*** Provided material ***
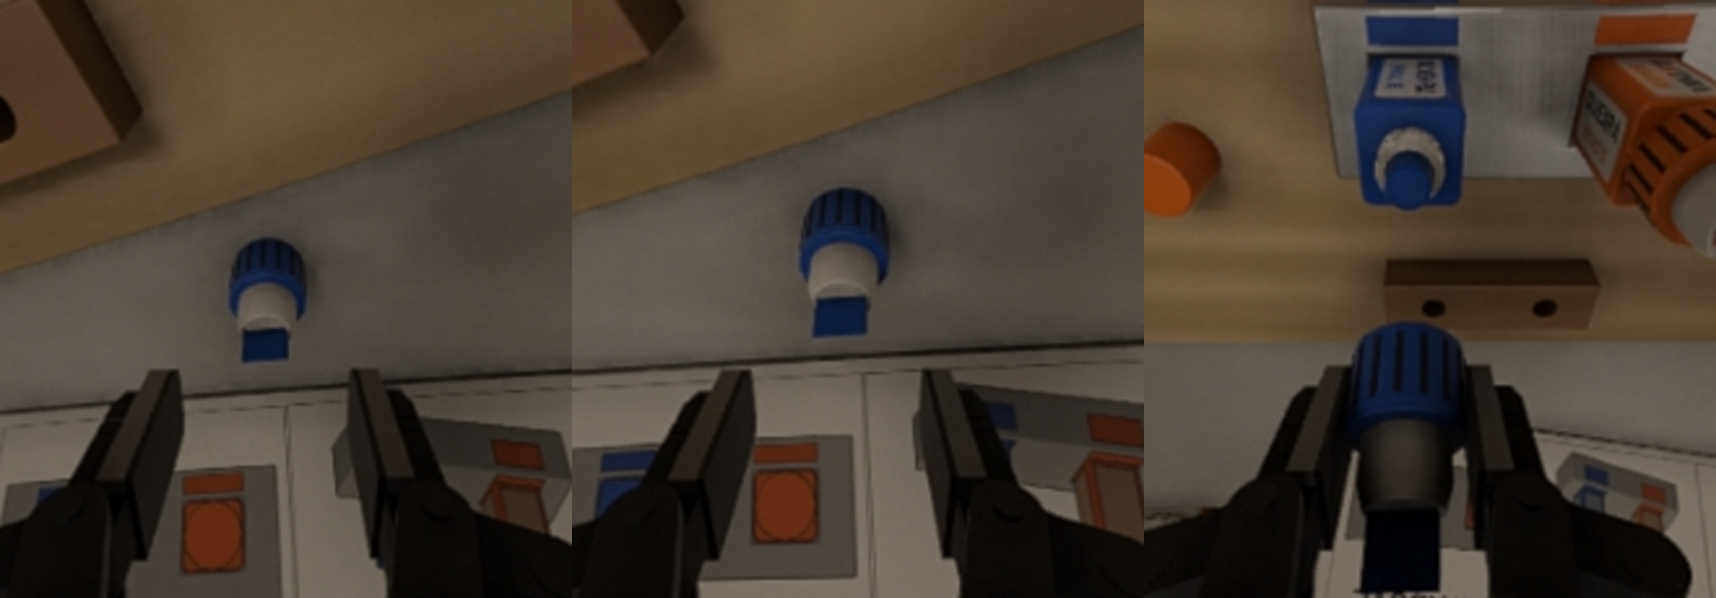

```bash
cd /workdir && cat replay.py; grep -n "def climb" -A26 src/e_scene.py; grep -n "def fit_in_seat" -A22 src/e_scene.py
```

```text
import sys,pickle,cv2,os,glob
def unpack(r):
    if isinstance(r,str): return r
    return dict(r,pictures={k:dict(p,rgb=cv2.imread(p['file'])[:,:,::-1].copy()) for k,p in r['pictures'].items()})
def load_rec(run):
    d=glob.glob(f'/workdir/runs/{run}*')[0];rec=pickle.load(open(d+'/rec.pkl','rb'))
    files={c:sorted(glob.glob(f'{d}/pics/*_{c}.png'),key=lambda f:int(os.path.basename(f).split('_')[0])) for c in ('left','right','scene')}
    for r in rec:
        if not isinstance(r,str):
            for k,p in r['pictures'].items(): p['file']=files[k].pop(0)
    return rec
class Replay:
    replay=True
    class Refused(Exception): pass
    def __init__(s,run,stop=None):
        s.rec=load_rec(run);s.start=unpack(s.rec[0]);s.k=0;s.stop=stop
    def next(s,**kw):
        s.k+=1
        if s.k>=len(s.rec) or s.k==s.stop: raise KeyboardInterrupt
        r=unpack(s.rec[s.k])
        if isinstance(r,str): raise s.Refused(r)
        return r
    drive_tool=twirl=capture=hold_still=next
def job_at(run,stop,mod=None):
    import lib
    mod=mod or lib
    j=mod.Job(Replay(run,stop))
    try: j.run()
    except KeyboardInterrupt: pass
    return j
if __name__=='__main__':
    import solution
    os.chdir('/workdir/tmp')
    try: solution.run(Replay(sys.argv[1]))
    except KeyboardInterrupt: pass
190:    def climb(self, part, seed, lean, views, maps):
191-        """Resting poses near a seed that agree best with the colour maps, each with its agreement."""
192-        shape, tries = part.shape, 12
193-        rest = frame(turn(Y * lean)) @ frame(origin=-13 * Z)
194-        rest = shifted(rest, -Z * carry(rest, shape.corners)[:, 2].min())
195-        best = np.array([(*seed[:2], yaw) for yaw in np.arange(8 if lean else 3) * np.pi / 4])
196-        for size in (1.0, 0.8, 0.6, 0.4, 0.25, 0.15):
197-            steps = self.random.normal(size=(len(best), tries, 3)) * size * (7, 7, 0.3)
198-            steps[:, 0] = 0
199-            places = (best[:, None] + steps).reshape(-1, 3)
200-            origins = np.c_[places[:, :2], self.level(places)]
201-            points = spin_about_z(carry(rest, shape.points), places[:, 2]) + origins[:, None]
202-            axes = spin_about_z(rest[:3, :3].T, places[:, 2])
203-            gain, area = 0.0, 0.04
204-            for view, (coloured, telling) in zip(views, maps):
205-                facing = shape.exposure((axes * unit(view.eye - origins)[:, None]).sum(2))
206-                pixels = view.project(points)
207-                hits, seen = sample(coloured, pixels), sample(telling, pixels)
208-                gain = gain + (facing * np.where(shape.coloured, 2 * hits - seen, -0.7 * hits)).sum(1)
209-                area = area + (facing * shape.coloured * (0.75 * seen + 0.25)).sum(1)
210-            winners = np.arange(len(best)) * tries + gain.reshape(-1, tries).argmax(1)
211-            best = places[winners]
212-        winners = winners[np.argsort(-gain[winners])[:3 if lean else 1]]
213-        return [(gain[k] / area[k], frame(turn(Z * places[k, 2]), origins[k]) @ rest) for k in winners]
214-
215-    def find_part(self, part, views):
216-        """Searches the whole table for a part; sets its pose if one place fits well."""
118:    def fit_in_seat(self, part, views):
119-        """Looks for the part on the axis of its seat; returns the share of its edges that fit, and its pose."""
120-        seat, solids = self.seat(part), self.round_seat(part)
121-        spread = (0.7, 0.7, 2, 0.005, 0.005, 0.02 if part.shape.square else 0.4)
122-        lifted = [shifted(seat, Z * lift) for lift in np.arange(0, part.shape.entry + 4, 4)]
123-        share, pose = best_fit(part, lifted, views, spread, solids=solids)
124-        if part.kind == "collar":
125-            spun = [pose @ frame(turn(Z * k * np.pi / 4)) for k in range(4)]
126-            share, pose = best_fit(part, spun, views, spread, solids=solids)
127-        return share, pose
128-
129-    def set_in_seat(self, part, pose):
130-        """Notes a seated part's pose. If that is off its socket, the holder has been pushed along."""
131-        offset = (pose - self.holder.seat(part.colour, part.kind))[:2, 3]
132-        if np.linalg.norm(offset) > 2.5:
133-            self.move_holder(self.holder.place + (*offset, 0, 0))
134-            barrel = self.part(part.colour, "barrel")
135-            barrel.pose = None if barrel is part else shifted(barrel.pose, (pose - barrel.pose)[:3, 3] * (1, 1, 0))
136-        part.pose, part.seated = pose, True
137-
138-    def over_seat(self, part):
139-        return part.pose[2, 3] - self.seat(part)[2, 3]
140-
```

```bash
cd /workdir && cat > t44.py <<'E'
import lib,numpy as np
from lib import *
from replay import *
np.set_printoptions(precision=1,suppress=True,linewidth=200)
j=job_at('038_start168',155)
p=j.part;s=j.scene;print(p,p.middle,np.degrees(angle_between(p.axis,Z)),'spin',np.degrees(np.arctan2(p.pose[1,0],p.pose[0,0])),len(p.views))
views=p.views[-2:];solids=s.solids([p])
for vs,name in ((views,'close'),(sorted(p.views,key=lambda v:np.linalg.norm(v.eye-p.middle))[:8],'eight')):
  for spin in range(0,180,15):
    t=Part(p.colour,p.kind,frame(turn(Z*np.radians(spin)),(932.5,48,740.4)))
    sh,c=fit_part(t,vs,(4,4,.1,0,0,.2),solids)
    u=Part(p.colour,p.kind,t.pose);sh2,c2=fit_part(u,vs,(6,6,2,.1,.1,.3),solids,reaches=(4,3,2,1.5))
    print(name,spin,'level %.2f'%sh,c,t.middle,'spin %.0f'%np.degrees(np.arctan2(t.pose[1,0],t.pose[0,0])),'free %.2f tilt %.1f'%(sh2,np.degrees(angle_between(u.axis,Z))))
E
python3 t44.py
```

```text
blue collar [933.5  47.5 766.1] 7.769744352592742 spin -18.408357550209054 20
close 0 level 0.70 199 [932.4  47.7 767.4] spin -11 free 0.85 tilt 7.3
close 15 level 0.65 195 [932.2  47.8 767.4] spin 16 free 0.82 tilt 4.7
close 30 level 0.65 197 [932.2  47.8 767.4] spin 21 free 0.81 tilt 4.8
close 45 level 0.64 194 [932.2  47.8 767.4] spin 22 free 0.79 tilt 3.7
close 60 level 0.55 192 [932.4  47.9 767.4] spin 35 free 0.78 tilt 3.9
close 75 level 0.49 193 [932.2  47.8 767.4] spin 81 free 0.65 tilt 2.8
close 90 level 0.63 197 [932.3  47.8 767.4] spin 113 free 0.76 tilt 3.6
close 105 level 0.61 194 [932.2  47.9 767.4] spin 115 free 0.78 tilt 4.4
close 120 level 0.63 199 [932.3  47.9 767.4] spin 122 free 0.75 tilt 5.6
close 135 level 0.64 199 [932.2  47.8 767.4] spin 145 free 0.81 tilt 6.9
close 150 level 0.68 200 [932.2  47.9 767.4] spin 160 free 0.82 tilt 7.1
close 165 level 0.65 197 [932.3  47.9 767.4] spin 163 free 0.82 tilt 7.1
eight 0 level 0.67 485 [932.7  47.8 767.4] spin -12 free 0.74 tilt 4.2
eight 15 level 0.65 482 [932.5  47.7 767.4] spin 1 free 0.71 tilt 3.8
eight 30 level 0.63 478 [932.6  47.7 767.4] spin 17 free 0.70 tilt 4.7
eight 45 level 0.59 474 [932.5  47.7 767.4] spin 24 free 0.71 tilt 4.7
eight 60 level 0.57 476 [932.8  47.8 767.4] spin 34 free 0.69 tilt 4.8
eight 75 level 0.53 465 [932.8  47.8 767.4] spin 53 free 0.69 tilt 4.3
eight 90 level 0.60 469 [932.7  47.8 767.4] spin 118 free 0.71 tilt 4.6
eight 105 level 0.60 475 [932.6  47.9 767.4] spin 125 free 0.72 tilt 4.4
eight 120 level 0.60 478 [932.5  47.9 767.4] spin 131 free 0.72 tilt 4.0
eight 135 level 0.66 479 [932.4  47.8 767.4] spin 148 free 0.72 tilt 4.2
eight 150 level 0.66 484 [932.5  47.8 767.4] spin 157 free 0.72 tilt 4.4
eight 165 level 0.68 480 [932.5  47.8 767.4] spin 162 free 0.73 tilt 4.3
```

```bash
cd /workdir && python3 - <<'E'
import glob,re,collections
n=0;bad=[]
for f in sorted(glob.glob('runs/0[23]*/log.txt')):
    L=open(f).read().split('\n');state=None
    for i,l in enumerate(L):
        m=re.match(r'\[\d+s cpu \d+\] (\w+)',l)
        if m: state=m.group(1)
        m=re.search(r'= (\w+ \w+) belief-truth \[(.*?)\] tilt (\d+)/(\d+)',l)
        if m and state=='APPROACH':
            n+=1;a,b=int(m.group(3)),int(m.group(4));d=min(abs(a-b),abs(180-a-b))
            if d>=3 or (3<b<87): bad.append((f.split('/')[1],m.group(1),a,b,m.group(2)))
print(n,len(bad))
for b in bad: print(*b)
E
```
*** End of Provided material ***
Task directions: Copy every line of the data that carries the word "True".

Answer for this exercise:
    replay=True
136-        part.pose, part.seated = pose, True
np.set_printoptions(precision=1,suppress=True,linewidth=200)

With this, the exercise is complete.